Home / Berita Umum / Sadis, Janda Tewas Di Bunuh

Sadis, Janda Tewas Di Bunuh

Sadis, Janda Tewas Di Bunuh – Polisi mengadakan reka-ulang masalah pembunuhan janda cantik, Supartini dengan terduga Nasrun, kekasihnya sendiri, Jumat (3/8).

Rekonstruksi dikerjakan di beberapa tempat dengan keseluruhan 71 adegan, termasuk juga di ruang perkebunan Jalan TPA Ganet, Tanjungpinang.

Dengan runtut, dari pertama sampai akhir, adegan per adegan memvisualisasikan bagaimana aktor menghabisi nyawa korban lantas membuangnya di Jembatan Sei Wacopek, Tanjungpinang.

Awalannya aktor memakai mobilnya menjemput korban di Jalan Bakar Batu. Korban lantas dibawa ke perkebunan untuk dihabisi.
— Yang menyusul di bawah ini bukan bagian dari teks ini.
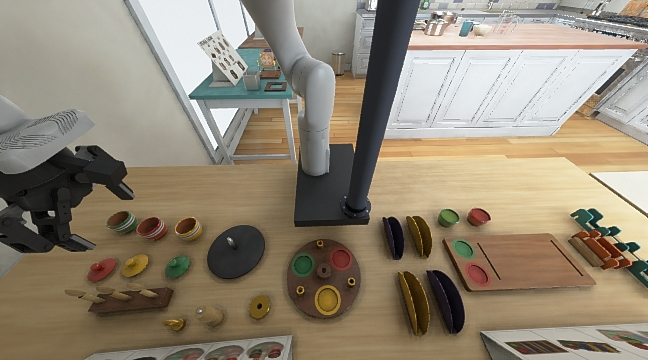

Sesudah datang di perkebunan, korban yang waktu itu hamil dua bulan, diminta menanti di mobil, sesaat aktor ambil kayu serta bantal menjadi alas supaya darah korban tidak tercecer. Kayu serta bantal itu telah disediakan di mobil.

Sesudah korban turun dari mobil, aktor secara langsung menghantam belakang kepala korban sekitar 2x memakai kayu. Korban juga terjatuh di tanah serta aktor kembali memukul muka korban 3x.

”Pada adegan ke-14 sampai 19 yang membuat korban tidak sadarkan diri serta meninggal karena lima kali pukulan, ” kata Kasat Reskrim Polres Tanjungpinang AKP Dwihatmoko Wiraseno di tempat rekonstruksi.

Lihat korban sudah bersimbah darah, aktor ambil karung serta tali yang sudah disiapkan untuk mengikat serta membungkus badan korban. Setelah itu, aktor mengusung korban bersama bantal ke mobil serta membawanya ke lokasi Senggarang untuk dibuang ke sungai dibawah jembatan.

Tahu air sungai surut, aktor mengurungkan tujuannya. Lantas aktor membawa jasad korban serta membuangnya di Jembatan Sei Wacopek lewat cara melemparkan korban dari atas jembatan.

”Pelaku sudah sempat buang bantal yang berlumuran darah korban serta hp korban di lokasi Batu 13 dekat Hotel Aston, ” kata Kasat.

Sesudah memperlancar tindakan pembunuhan itu, aktor kembali pada tempat tinggalnya di Jalan Ganet Tanjungpinang. Lantas aktor membersihkan mobil untuk menghilangkan darah korban yang tercecer didalam mobil.

Lihat adegan per adegan rekontruksi pembunuhan sadis itu, kata Dwihatmoko, Nasrun dijaring masalah 340 KUHP mengenai Pembunuhan Merencanakan dengan ancaman hukuman mati serta masalah 338 KUHP dengan ancaman hukuman 15 tahun penjara.

”Dari hasil rekonstruksi, telah tergambar bagaimana rencana pembunuhan yang dikerjakan aktor, ” kata Dwihatmoko.

Awal mulanya di beritakan, Nasrun diputuskan polisi menjadi aktor tunggal pembunuhan Supartini. Aktor mengakui menghabisi janda beranak satu itu seseorang diri serta beralibi korban mohon selekasnya dibunuh karena malu sudah hamil diluar nikah.

Dua hari sesudah pembunuhan sadis itu, mayat korban diketemukan masyarakat mengapung di sungai Jembatan Sei Wacopek dengan keadaan yang menggenaskan.